Devant mon air curieux et incrédule, elle poursuit (je vais peut-être en apprendre plus pour une fois.): "Les wargs sont des loups géants. On raconte qu'ils font la taille d'un poney. Ce sont des montures avant tout, créée sans doute par Oaxaca pour que les gobelins puissent suivre la course des garzoks. Ils sont grands, le poil rèche dans les gris noir et leur haleine sent le cadavre dont ils se repaissent.
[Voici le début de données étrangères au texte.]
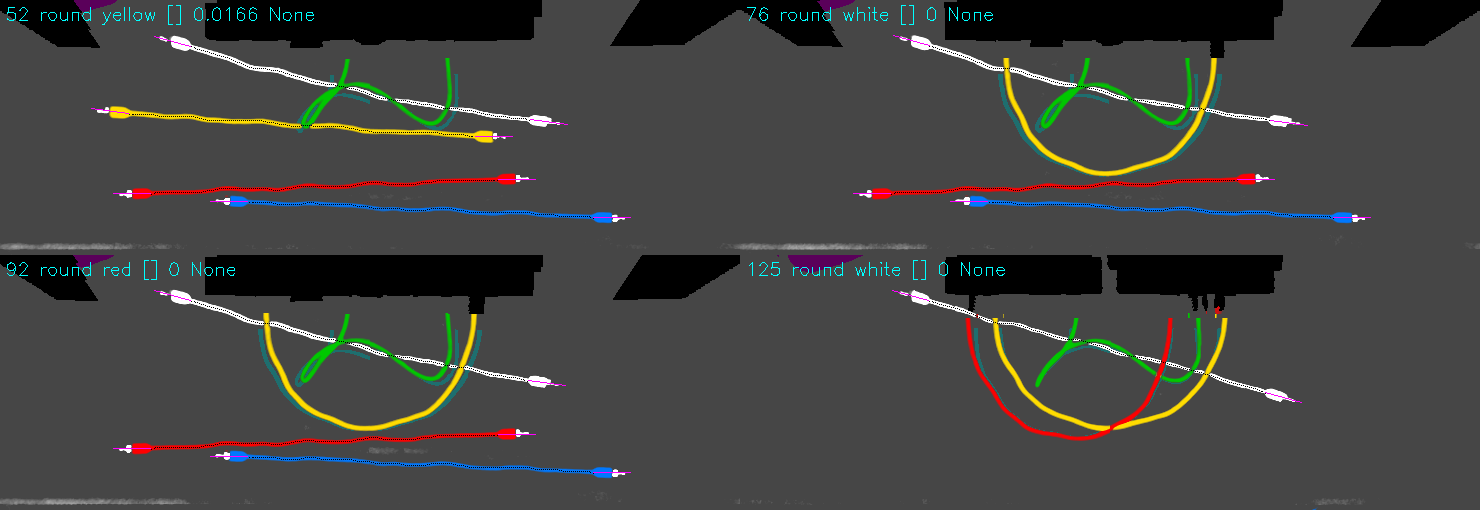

On raconte qu'Oaxaca leur donne des enfants humains et des enfants elfes à manger pour les rendre plus fougeux et voraces." La description des monstres ne me donne pas envie de les rencontrer (Et pourtant... Ca serait donc des wargs que j'ai croisé?)
Nous arrivons à une autre hutte, environ de la taille de celle du chef, et tout aussi dégarnie en meuble. (Comment peuvent-ils vivre dans un tel dénuement, et surtout pourquoi ne vivent-ils pas dans la cité de Caix?) Asstryä s'écarte de moi et part dans une pièce annexe. Elle revient quelques secondes plus tard avec un bac d'eau ainsi que des vêtements.
"Ôte tes haillons, il faudra sans doute les brûler. Mais d'abord, il faut te laver!"
Tranquillement, sans aucune pudeur envers les femelles, je me déshabille là où je suis. (Est-ce normal de faire ça quand on est libre?) Asstryä quant à elle s'écarte pour revenir avec un bac de sable fin.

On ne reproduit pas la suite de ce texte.